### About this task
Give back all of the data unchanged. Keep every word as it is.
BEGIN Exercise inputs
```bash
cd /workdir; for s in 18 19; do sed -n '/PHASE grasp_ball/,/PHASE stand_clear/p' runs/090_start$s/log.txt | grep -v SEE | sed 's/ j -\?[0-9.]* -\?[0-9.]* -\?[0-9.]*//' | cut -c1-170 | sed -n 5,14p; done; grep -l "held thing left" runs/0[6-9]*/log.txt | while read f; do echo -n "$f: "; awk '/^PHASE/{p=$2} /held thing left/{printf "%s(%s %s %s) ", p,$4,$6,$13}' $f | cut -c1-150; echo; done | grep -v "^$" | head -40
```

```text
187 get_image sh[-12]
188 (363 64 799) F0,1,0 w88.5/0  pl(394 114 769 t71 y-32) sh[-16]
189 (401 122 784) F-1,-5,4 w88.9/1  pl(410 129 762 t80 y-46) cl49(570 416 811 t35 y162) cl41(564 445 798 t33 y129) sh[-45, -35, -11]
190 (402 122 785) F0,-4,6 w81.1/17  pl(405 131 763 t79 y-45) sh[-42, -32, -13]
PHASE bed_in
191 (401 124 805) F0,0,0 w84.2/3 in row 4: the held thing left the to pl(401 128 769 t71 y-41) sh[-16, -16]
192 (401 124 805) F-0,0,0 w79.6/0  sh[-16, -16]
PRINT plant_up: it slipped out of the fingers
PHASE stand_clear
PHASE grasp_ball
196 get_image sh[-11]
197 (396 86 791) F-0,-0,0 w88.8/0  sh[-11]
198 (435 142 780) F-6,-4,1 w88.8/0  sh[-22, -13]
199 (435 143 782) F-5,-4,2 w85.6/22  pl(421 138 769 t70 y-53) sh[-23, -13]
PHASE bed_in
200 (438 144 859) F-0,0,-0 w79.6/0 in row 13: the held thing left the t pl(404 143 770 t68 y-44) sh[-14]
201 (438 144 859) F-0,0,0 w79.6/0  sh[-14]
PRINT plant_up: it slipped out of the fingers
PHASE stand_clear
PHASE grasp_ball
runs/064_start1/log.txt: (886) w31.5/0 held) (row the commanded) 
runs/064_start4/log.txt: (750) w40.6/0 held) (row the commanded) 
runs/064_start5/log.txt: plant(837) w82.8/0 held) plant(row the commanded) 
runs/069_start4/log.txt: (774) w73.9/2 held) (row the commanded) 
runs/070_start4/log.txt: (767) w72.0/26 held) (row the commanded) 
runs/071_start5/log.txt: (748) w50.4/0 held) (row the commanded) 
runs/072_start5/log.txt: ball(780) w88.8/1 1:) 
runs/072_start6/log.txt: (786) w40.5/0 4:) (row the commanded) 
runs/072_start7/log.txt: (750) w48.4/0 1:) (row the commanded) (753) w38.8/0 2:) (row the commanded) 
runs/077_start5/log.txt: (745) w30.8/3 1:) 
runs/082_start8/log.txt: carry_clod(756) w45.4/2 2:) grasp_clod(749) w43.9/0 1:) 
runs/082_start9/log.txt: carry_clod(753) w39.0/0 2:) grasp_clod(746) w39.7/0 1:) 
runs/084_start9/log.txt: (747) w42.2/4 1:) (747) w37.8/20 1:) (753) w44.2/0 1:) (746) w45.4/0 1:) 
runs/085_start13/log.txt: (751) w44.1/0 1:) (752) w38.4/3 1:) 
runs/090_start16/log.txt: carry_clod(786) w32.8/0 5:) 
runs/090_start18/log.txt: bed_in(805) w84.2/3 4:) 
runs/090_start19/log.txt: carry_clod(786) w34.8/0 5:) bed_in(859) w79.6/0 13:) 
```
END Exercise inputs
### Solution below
```bash
cd /workdir; for s in 18 19; do sed -n '/PHASE grasp_ball/,/PHASE stand_clear/p' runs/090_start$s/log.txt | grep -v SEE | sed 's/ j -\?[0-9.]* -\?[0-9.]* -\?[0-9.]*//' | cut -c1-170 | sed -n 5,14p; done; grep -l "held thing left" runs/0[6-9]*/log.txt | while read f; do echo -n "$f: "; awk '/^PHASE/{p=$2} /held thing left/{printf "%s(%s %s %s) ", p,$4,$6,$13}' $f | cut -c1-150; echo; done | grep -v "^$" | head -40
```

```text
187 get_image sh[-12]
188 (363 64 799) F0,1,0 w88.5/0  pl(394 114 769 t71 y-32) sh[-16]
189 (401 122 784) F-1,-5,4 w88.9/1  pl(410 129 762 t80 y-46) cl49(570 416 811 t35 y162) cl41(564 445 798 t33 y129) sh[-45, -35, -11]
190 (402 122 785) F0,-4,6 w81.1/17  pl(405 131 763 t79 y-45) sh[-42, -32, -13]
PHASE bed_in
191 (401 124 805) F0,0,0 w84.2/3 in row 4: the held thing left the to pl(401 128 769 t71 y-41) sh[-16, -16]
192 (401 124 805) F-0,0,0 w79.6/0  sh[-16, -16]
PRINT plant_up: it slipped out of the fingers
PHASE stand_clear
PHASE grasp_ball
196 get_image sh[-11]
197 (396 86 791) F-0,-0,0 w88.8/0  sh[-11]
198 (435 142 780) F-6,-4,1 w88.8/0  sh[-22, -13]
199 (435 143 782) F-5,-4,2 w85.6/22  pl(421 138 769 t70 y-53) sh[-23, -13]
PHASE bed_in
200 (438 144 859) F-0,0,-0 w79.6/0 in row 13: the held thing left the t pl(404 143 770 t68 y-44) sh[-14]
201 (438 144 859) F-0,0,0 w79.6/0  sh[-14]
PRINT plant_up: it slipped out of the fingers
PHASE stand_clear
PHASE grasp_ball
runs/064_start1/log.txt: (886) w31.5/0 held) (row the commanded) 
runs/064_start4/log.txt: (750) w40.6/0 held) (row the commanded) 
runs/064_start5/log.txt: plant(837) w82.8/0 held) plant(row the commanded) 
runs/069_start4/log.txt: (774) w73.9/2 held) (row the commanded) 
runs/070_start4/log.txt: (767) w72.0/26 held) (row the commanded) 
runs/071_start5/log.txt: (748) w50.4/0 held) (row the commanded) 
runs/072_start5/log.txt: ball(780) w88.8/1 1:) 
runs/072_start6/log.txt: (786) w40.5/0 4:) (row the commanded) 
runs/072_start7/log.txt: (750) w48.4/0 1:) (row the commanded) (753) w38.8/0 2:) (row the commanded) 
runs/077_start5/log.txt: (745) w30.8/3 1:) 
runs/082_start8/log.txt: carry_clod(756) w45.4/2 2:) grasp_clod(749) w43.9/0 1:) 
runs/082_start9/log.txt: carry_clod(753) w39.0/0 2:) grasp_clod(746) w39.7/0 1:) 
runs/084_start9/log.txt: (747) w42.2/4 1:) (747) w37.8/20 1:) (753) w44.2/0 1:) (746) w45.4/0 1:) 
runs/085_start13/log.txt: (751) w44.1/0 1:) (752) w38.4/3 1:) 
runs/090_start16/log.txt: carry_clod(786) w32.8/0 5:) 
runs/090_start18/log.txt: bed_in(805) w84.2/3 4:) 
runs/090_start19/log.txt: carry_clod(786) w34.8/0 5:) bed_in(859) w79.6/0 13:) 
```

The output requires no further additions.